EMOCIONANTES PALABRAS DE JESÚS, QUE LLORA PORQUE SE SIENTE INCOMPRENDIDO



LA ROSA DE JERICÓ LA PLANTA QUE RESUCITA



       Discusión y malhumor de los Apóstoles que se encuentran perdidos en un barrizal, palabras amargas contra Jesús, paciencia infinita del Maestro, que en su humildad, guarda silencio.

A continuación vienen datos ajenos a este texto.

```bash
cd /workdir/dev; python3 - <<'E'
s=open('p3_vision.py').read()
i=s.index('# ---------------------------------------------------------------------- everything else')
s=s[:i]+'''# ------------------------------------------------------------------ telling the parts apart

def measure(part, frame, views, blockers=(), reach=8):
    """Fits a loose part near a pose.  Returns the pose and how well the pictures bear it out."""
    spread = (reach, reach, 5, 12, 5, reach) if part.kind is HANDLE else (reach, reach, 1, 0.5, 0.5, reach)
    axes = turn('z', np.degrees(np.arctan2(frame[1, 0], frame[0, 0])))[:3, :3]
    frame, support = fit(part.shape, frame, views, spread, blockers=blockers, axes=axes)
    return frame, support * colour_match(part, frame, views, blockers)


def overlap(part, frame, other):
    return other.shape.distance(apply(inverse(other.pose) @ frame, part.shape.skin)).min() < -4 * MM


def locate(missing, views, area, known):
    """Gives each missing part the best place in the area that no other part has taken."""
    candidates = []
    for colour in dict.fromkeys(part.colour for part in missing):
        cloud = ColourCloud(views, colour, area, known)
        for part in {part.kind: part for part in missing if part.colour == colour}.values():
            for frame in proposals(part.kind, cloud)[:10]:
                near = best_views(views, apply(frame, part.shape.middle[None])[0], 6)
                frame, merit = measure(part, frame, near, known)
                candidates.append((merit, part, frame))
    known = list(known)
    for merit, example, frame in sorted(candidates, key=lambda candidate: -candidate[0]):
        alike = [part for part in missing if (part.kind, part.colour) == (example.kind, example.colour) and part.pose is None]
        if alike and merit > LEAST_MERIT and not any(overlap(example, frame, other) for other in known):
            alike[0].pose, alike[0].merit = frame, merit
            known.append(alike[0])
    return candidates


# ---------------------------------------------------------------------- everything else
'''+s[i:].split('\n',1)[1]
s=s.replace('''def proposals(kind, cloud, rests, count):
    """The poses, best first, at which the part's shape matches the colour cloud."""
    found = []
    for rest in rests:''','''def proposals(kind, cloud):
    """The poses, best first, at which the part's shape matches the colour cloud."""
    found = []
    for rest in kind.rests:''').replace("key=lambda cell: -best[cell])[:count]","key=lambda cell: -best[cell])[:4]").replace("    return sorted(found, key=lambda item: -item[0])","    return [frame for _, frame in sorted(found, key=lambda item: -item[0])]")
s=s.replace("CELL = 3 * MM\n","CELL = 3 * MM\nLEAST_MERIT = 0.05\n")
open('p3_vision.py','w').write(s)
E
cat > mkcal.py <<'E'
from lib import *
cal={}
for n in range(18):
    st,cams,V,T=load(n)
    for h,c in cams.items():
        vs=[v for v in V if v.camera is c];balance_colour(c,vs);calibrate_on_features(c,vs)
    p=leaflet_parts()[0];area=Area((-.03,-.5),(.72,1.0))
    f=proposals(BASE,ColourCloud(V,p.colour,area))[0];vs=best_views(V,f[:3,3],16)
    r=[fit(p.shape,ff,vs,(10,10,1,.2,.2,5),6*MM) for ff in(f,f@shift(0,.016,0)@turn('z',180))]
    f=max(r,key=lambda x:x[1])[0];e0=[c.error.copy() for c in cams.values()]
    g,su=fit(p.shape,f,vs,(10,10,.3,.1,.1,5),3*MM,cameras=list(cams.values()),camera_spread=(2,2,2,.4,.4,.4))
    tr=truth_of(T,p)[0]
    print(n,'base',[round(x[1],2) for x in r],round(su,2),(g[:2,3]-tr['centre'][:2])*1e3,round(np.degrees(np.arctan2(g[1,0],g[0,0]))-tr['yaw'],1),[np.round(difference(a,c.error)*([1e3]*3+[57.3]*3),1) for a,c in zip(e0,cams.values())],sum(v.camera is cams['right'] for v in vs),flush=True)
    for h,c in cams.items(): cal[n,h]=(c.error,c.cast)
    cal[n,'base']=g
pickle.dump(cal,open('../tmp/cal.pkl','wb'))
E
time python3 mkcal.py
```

        Encuentro con un individuo que odia a Jesús, al cual se ofrece como víctima. Refugio en una gruta en donde Jesús queda toda la noche despierto mientras los Apóstoles duermen, ocupándose de calentarlos con una hoguera y llevándoles paja caliente. Recuerdos de la gruta de Belén.


         Discurso de Jesús con sus discípulos, en donde se puede apreciar la insondable profundidad del abismo de su amor hacia los hombres. 

            Encuentro en el camino a una mujer tirada en el suelo, la Rosa de Jericó, con el vestido de leprosa, enferma y desechada, y que tenía una enfermedad venérea provocada por su lujurioso marido que la había repudiado, Jesús le pide el perdón hacia él.

      Ejemplos asombrosos de sublima Paciencia, Bondad y Caridad de Jesús-Dios para enemigos y discípulos.




JESÚS MANSO Y HUMILDE DE CORAZÓN
LA ROSA DE JERICÓ

(Del Poema del Hombre-Dios de Mª Valtorta)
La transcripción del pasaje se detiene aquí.